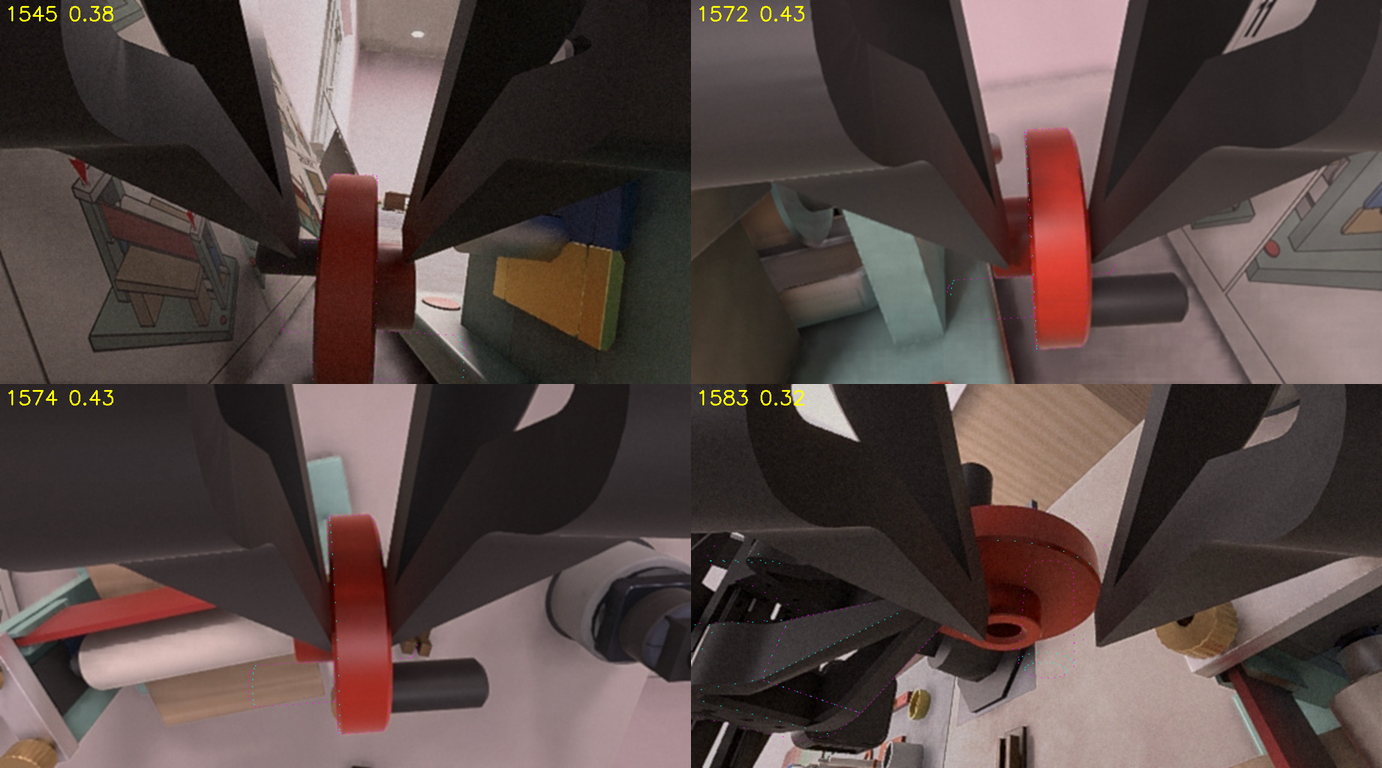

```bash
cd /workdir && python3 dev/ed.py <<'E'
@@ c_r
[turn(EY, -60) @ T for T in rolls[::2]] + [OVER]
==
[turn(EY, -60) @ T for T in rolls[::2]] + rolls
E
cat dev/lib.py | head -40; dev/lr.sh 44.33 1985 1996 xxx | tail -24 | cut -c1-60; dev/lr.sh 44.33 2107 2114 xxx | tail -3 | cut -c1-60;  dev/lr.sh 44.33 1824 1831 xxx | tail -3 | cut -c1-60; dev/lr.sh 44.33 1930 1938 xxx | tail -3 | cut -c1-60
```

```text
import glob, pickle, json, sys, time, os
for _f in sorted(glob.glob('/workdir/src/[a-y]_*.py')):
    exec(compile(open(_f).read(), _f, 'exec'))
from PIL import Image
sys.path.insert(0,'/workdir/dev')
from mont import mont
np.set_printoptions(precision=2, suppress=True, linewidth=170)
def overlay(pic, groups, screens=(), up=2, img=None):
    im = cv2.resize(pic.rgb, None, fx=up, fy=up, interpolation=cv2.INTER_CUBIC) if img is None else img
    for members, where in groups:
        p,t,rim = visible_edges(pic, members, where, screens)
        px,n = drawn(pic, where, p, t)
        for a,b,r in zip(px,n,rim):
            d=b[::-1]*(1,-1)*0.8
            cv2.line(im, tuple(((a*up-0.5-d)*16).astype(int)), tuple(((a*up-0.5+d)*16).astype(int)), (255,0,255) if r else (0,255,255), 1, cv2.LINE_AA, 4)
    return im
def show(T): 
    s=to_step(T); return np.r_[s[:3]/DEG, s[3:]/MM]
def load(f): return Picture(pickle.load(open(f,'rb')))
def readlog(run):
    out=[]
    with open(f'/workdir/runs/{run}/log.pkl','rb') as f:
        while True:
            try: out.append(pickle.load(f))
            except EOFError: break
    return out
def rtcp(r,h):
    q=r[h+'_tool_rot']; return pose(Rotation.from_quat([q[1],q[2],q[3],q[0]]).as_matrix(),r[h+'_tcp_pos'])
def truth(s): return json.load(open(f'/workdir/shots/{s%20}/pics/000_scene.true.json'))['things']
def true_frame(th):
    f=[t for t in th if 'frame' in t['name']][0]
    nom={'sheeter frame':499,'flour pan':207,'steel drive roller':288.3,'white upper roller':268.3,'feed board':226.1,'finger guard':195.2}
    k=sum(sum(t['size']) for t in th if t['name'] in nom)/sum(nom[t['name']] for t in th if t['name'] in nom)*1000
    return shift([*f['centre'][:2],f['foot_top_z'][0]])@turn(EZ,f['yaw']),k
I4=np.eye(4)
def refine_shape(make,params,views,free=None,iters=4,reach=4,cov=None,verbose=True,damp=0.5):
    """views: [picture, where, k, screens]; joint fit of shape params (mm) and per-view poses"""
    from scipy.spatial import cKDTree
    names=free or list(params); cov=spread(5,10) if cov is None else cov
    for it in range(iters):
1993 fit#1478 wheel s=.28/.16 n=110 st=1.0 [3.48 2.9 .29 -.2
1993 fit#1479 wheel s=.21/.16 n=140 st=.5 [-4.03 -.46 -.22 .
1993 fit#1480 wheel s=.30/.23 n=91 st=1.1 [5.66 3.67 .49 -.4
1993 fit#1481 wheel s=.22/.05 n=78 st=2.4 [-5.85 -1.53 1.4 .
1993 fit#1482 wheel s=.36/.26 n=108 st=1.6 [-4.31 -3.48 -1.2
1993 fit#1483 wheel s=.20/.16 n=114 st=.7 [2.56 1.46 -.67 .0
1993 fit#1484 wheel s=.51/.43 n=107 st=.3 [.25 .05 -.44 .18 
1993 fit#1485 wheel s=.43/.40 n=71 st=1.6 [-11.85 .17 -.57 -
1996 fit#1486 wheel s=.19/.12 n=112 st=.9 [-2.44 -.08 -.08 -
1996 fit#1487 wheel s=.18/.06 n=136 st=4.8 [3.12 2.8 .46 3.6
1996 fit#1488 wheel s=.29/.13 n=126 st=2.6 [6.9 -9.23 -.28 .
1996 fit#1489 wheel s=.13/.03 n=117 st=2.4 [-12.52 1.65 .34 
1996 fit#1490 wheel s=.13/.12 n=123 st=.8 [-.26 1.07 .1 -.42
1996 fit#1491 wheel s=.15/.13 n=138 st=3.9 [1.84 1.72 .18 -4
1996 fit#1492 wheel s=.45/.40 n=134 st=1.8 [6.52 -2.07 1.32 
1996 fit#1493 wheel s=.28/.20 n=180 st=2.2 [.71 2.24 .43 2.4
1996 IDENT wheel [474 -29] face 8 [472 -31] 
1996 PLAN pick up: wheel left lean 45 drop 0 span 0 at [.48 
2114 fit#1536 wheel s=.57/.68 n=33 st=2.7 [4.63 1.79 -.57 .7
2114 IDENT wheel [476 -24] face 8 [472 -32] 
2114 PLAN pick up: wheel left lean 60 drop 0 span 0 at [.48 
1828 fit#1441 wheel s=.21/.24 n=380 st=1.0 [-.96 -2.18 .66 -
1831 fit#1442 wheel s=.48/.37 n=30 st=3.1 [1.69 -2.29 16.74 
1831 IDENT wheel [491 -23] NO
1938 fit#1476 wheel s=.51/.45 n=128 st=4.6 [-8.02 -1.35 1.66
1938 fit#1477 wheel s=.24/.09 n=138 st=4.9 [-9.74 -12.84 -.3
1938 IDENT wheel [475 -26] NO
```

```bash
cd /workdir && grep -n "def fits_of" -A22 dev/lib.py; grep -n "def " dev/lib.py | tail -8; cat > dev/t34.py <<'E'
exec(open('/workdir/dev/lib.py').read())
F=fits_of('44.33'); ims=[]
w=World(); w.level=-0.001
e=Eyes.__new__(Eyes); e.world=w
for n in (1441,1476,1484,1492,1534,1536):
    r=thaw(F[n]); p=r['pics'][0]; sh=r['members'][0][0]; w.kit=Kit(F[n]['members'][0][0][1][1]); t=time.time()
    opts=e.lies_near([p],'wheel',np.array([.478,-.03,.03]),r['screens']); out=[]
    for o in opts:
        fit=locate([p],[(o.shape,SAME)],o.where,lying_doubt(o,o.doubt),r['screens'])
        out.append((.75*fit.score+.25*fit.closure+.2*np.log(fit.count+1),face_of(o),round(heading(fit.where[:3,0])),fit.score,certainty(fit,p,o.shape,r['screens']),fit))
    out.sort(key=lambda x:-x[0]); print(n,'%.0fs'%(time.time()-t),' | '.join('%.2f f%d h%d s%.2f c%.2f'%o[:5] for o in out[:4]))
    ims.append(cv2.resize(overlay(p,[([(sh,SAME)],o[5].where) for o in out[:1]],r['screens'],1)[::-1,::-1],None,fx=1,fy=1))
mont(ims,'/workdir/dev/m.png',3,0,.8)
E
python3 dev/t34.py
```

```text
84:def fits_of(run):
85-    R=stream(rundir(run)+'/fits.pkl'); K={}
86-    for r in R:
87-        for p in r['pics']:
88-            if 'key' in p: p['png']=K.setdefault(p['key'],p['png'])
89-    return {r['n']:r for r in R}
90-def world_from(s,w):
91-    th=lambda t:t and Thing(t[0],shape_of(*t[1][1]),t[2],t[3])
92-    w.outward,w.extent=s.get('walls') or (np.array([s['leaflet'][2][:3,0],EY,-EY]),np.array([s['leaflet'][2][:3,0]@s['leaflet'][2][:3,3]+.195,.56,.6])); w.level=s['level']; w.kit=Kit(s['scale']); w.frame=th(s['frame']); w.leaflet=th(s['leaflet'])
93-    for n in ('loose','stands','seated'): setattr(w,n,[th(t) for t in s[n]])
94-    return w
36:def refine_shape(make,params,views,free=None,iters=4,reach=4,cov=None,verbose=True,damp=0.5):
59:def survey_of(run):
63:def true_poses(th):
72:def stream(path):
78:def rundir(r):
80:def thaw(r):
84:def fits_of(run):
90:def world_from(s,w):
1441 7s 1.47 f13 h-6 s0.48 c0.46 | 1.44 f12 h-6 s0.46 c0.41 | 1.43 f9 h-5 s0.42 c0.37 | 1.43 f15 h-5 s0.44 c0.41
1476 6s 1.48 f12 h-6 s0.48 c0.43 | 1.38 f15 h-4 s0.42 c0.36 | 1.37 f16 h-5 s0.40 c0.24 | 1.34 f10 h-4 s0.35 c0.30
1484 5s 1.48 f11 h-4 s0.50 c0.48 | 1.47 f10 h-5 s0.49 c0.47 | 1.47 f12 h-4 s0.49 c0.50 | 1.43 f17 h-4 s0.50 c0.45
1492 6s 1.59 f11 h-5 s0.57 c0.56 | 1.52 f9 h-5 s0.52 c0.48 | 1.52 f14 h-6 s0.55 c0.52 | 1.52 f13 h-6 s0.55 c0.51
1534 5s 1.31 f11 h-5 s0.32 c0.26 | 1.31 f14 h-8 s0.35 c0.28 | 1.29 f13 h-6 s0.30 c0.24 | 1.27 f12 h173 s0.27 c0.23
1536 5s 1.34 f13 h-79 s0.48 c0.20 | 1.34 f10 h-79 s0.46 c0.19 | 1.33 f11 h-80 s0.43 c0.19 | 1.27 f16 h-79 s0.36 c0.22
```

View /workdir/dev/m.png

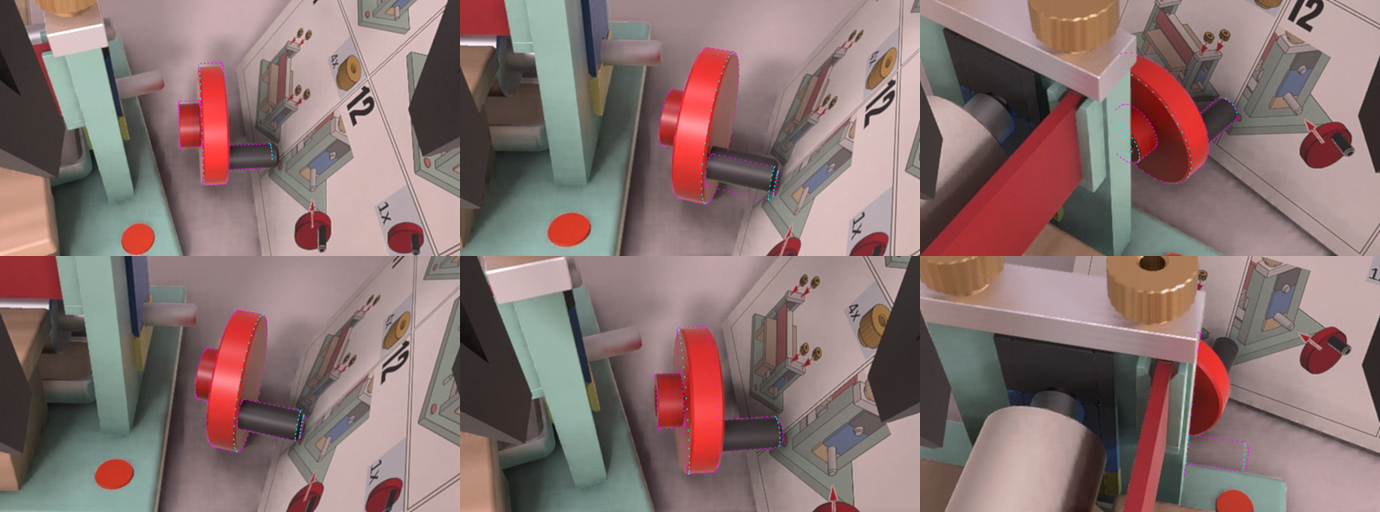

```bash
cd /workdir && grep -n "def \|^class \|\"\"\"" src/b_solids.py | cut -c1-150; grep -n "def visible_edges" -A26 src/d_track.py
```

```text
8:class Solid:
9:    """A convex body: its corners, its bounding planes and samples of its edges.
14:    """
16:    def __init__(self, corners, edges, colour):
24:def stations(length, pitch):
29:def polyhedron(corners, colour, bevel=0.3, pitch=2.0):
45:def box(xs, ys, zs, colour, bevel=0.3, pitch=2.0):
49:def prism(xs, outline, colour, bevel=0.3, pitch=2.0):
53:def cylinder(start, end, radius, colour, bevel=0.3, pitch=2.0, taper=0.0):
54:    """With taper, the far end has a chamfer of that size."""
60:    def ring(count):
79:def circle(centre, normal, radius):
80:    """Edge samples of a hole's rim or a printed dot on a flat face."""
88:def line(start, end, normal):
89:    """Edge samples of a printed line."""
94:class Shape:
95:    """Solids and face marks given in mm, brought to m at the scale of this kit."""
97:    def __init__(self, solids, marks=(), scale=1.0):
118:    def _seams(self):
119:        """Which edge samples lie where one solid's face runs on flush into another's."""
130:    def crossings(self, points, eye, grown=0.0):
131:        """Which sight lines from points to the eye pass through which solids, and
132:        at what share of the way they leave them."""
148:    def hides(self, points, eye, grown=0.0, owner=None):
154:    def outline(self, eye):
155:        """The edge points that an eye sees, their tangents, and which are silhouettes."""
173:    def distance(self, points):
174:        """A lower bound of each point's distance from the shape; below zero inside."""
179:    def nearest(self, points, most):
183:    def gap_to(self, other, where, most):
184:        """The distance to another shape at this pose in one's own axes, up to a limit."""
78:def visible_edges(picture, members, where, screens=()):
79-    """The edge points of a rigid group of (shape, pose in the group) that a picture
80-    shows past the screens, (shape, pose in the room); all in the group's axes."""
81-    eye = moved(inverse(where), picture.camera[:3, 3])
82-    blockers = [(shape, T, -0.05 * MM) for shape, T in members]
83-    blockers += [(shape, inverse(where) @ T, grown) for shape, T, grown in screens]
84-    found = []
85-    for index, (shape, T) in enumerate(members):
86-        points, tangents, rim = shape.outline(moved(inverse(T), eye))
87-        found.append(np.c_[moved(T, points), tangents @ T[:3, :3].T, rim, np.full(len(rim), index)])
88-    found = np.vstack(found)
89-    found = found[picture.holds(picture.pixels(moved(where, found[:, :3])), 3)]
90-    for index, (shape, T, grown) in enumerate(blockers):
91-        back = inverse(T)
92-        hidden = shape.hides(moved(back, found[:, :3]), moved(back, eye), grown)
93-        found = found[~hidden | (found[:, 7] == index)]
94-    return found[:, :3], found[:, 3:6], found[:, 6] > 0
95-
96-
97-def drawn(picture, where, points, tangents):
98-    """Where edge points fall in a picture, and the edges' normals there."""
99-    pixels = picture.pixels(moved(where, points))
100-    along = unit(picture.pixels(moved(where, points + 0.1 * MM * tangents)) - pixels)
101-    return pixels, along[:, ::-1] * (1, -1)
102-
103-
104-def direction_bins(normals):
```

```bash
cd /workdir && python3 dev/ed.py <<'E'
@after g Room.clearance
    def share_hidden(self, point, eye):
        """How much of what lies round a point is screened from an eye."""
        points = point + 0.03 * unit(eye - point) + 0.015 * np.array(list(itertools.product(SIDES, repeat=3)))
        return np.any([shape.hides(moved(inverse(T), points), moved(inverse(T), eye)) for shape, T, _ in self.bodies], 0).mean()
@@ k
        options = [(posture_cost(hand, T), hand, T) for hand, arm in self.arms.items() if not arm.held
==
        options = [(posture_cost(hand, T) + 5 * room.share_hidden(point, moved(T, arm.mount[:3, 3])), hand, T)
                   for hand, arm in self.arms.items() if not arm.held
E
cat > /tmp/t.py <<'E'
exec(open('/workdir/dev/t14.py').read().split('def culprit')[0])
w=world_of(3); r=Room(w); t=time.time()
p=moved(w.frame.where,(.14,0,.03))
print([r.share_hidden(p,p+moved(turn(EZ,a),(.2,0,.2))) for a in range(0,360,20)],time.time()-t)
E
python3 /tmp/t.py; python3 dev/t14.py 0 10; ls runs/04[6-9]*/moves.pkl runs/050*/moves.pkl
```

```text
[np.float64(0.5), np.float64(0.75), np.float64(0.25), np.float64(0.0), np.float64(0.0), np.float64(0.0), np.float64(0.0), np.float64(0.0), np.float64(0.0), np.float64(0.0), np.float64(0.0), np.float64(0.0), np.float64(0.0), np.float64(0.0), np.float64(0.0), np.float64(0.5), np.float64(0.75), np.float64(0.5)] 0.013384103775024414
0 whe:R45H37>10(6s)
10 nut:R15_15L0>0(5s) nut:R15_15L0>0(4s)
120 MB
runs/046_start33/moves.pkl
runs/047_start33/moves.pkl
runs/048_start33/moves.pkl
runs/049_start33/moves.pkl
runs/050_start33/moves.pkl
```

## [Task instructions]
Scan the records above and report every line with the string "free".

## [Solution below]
def refine_shape(make,params,views,free=None,iters=4,reach=4,cov=None,verbose=True,damp=0.5):
    names=free or list(params); cov=spread(5,10) if cov is None else cov
36:def refine_shape(make,params,views,free=None,iters=4,reach=4,cov=None,verbose=True,damp=0.5):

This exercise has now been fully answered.